Un poeta da scoprire: Pasquale Pinto
A cura di Stefano Modeo
Pasquale Pinto è nato a Taranto il 15 aprile del 1940. La sua prima pubblicazione è del 1971, Jonica; seguono In fondo ad ogni specchio nel 1976 e Il capo sull’agave nel 1979. Infine, dopo una lunga pausa, La terra di ferro nel 1992. Di una pubblicazione, Il parco depresso, non conosciamo la data di pubblicazione, mentre grazie alle Edizioni della Provincia di Taranto vengono pubblicati Poemetti nel 1994 e I mari della corte nel 2003.
Lo notano e scrivono di lui Giacinto Spagnoletti, Libero de Libero, Michele Pierri, il quale lo definisce «poeta del macabro fiorito» e la sua poesia come una «ghigliottina sempre pronta a troncare le esaltazioni romantiche». Poeta dalle descrizioni tipicamente meridionali, sull’onda lunga di Carrieri, Bodini, Spagnoletti. Anche Giorgio Caproni scriverà di lui: «I versi di Pasquale Pinto hanno il pregio della genuinità, della schiettezza non offuscata da inutili orpelli o inquinamenti letterari. Un pregio certamente non comune che gli riconosciamo noi abituati a leggere quintali di versi. Dalle ultime raccolte poetiche trovo anzi questo poeta meridionale decisamente in progresso per le immagini che una volta lette rimangono indelebili nella mente. Nella poesia di Pasquale Pinto trovo intero “l’incanto” della sua poetica che porrei in un’area tra Laforgue e Corazzini. Una poesia trasparentemente propria. Un altro punto a favore di questo poeta è la sua modestia: modestia che vuol dire coscienza e quindi maturità intellettuale. Sono certo che (per dirla con una orrenda parola) farà carriera.»
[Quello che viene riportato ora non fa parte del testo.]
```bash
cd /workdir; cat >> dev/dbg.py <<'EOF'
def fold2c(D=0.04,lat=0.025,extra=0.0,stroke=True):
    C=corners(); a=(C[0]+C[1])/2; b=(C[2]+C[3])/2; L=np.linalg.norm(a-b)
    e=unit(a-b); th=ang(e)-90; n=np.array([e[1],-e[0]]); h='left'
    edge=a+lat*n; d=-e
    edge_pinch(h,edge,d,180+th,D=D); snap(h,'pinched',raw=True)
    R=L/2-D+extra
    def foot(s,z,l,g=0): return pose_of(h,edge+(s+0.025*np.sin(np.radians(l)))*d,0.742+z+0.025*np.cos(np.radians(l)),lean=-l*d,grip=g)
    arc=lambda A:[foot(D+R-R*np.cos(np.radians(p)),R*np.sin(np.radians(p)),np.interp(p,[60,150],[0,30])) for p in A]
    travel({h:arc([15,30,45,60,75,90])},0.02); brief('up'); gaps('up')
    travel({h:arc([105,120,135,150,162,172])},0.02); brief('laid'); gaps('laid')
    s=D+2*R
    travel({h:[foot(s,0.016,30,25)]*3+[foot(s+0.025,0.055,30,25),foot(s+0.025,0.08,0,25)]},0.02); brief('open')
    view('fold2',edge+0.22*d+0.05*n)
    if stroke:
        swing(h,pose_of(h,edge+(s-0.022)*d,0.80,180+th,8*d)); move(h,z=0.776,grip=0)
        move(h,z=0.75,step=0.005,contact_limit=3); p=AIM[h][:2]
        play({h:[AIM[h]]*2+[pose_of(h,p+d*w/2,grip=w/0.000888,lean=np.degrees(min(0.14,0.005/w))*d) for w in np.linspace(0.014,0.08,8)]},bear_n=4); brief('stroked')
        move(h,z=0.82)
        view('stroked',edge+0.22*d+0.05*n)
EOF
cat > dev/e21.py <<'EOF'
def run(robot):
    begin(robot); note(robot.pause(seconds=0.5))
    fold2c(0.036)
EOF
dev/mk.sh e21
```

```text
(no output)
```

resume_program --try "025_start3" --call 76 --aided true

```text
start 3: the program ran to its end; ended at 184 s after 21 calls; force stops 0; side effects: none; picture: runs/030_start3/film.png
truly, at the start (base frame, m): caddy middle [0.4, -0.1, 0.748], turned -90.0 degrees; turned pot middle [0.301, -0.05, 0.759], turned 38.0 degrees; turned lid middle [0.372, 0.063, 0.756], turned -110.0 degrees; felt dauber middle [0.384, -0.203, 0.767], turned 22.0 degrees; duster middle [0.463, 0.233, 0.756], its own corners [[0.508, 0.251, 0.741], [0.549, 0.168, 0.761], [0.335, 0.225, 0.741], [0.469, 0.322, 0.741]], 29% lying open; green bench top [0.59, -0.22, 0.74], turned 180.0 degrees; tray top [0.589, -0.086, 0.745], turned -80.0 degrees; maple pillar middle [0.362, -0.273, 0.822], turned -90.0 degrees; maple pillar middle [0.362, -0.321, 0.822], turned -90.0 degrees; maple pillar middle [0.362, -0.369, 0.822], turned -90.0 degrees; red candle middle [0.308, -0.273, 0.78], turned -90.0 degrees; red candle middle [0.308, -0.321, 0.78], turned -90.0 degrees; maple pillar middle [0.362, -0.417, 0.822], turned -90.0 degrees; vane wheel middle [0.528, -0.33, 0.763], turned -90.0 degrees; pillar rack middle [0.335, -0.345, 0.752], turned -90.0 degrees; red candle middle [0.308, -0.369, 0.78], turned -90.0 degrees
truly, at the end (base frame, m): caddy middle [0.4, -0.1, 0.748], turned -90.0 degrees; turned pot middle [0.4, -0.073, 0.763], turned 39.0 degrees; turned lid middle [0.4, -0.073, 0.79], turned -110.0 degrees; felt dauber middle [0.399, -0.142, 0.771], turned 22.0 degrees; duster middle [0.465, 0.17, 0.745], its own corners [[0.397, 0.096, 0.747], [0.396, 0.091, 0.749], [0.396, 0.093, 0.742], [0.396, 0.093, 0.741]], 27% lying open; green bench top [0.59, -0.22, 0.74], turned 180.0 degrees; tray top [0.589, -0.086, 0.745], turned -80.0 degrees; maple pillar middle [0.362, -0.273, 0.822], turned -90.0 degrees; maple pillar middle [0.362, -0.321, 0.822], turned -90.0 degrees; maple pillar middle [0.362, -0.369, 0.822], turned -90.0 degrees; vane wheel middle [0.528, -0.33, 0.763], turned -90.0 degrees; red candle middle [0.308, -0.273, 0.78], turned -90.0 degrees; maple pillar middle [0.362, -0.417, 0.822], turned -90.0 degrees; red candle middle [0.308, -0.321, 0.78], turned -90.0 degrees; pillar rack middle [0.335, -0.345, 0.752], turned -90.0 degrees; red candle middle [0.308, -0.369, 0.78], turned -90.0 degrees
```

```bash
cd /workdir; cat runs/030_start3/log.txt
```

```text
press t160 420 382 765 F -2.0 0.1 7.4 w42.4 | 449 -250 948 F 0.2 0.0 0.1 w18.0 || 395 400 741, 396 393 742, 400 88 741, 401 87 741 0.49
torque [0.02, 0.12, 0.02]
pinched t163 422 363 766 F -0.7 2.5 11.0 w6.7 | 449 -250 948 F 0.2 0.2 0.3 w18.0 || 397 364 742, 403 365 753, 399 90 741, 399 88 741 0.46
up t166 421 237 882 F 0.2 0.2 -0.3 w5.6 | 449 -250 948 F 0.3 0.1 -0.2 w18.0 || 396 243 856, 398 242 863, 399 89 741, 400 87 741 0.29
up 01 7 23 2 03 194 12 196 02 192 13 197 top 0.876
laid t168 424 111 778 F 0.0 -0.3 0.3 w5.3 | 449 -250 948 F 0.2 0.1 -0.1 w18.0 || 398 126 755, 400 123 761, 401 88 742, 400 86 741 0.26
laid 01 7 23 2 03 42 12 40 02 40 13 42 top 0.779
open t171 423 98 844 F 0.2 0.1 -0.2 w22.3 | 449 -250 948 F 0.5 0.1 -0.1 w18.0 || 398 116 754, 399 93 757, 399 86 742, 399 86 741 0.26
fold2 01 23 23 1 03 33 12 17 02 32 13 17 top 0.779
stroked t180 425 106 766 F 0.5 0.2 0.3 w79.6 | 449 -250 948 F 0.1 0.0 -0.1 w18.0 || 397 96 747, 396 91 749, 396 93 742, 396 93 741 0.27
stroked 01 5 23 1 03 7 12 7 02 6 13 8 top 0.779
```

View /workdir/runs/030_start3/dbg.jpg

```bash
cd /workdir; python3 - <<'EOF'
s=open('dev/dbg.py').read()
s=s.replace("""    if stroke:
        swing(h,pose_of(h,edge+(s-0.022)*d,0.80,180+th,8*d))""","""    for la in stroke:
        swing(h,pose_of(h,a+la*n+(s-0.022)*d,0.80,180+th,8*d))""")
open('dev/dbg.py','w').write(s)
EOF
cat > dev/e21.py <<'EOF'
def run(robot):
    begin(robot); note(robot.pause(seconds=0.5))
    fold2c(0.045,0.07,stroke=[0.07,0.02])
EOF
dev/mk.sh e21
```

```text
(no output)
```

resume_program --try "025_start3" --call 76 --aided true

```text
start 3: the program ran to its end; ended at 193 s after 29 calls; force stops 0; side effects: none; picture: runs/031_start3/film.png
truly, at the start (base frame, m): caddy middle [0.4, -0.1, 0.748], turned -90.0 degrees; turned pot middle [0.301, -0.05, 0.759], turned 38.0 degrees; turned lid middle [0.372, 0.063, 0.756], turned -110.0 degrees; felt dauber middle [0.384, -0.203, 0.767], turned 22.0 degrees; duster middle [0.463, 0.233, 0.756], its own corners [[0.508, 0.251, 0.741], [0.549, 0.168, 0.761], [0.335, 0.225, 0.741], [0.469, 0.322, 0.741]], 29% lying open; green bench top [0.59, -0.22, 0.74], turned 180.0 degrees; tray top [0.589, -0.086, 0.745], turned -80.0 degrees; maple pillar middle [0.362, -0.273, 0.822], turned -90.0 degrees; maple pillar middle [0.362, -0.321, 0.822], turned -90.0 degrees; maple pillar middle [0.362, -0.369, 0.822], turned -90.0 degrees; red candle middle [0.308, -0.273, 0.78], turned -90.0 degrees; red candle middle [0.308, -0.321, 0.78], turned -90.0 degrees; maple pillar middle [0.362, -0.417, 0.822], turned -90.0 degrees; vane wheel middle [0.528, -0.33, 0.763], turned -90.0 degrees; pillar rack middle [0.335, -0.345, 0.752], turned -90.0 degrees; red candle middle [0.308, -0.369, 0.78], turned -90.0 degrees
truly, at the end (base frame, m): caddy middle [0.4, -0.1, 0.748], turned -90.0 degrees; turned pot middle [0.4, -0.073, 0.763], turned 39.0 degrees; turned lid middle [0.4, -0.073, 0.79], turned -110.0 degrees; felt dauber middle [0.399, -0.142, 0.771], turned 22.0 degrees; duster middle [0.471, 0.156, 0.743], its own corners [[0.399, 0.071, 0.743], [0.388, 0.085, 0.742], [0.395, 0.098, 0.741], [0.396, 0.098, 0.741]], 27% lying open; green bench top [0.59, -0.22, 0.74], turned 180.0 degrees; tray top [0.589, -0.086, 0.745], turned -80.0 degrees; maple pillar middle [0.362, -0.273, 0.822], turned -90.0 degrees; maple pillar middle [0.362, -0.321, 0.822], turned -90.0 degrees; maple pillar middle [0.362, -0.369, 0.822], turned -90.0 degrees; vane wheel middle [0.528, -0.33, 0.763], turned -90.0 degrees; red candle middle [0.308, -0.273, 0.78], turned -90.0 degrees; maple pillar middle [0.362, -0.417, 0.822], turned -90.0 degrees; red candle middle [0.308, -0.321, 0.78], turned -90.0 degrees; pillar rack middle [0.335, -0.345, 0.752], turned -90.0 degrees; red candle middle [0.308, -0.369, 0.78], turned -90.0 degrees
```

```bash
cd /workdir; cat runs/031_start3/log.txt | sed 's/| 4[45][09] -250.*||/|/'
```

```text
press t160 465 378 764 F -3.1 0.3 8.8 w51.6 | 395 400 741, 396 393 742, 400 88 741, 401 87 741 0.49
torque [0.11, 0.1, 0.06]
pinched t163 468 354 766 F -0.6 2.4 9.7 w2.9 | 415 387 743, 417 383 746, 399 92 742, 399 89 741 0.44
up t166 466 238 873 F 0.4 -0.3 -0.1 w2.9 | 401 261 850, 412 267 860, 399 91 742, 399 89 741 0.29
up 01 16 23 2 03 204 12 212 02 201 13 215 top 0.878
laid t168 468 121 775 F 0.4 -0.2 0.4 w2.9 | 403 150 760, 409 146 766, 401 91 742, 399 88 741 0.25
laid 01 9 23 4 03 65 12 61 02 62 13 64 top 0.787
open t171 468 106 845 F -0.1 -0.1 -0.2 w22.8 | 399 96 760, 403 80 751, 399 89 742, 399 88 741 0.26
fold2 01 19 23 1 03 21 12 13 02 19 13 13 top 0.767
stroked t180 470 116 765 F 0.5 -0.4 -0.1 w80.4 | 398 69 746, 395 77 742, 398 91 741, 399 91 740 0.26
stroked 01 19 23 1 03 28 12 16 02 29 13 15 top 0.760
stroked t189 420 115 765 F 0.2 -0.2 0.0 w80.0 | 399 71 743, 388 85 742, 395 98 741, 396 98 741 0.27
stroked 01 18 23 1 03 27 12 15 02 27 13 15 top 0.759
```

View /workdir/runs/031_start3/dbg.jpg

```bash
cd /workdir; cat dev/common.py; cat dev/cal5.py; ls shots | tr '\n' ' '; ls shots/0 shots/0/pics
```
Operaio dell’Italsider di Taranto sin dal 1964, Pinto si iscrive a pieno titolo anche in un filone di letteratura operaia, soprattutto per la sua opera più celebre, La terra di ferro. Un poeta capace di tradurre la condizione operaia in condizione umana attraverso il suo verso breve, tagliente, scarno di figure retoriche, ritmato, essenziale, come la sua produzione. Un uomo dal carattere schivo, solitario, al riparo dalla mondanità e dai corteggiamenti letterari che ci ha lasciato nel 2004 e che merita, infine, di ricevere nuova luce e attenzione.
Oggi io posso vedere
Oggi io posso vedere solo le catene
che si rinnovano nel mare
e le lente lame azzurre
che rodono le dogane
Oggi che le vene del cielo mi portano
uccelli d’acque stanche
trascino occhi alle finestre
alte sulle rotule dei morti
C’è una nudità di rami
C’è una nudità di rami
che cerca il suo sangue in un tramonto
e piume ancora calde
di uccelli senza nome
C’è in un paese rotto dal vento
una porcellana di mattini immobili
che corrono sulle ringhiere dei ponti
Ed una madre
ha ripulito gli spigoli del volto
per sorreggere il figlio lontano
Lettera al poeta Giorgio Caproni
Già un anno è caduto dalle nostre mani
lontane, come queste due lune di aprile;
la Sua una sposa sacrificata al silenzio dei marmi
la mia bianca fontana
che scorre tra le fonti
Una fedele sposa per un poeta
Qui gli uomini hanno parole contate
la pelle artificiale
ed ignorano gli angoli d’argento delle castagne
ove i bimbi hanno muschio nelle laringi
Gli occhi dei bimbi del Sud
sono un sogno anche per questa luna
che incammina i ciechi
col bisbiglio di un’amante
Anche quaggiù si continua
a tirare pallottole al cielo
e si costringono i gabbiani
a posarsi sugli ulivi
Quaggiù mi ascoltano
le vene degli amici
il dovere degli orologi nelle piazze
e questa notte in cui mi accingo
a ridare ogni parola ai miei morti
È nell’ora in cui la ghisa
scende in giallo nelle pance dei siluri
che io vedo uomini senza capo né braccia
prestarsi animo nei riverberi degli altiforni
Lì le aste di colate
sono carne rosa che la ghisa
avverte da tempo senza scomporre le sue vene
Chi parlerà di voi uomini rossi
senza età senza bestemmie?
Chi parlerà dei vostri Natali
accanto alla ghisa lontano dai canneti
ove vivono gli ultimi gabbiani?
Pasquale Pinto è solo un uomo
costantemente denunciato
dai rivoli delle vostre fronti
Gli uomini che lavorano di notte
portano a spasso un odore di vento
che cerca di commuovere la compattezza della ghisa
gialla di malumore
sotto le mille lastre del cielo
Ho visto all’alba un operaio
condire nelle acque degli occhi
grossi pani di acciaio col bianco di una luna
accovacciata sul comignolo di un fumaiolo.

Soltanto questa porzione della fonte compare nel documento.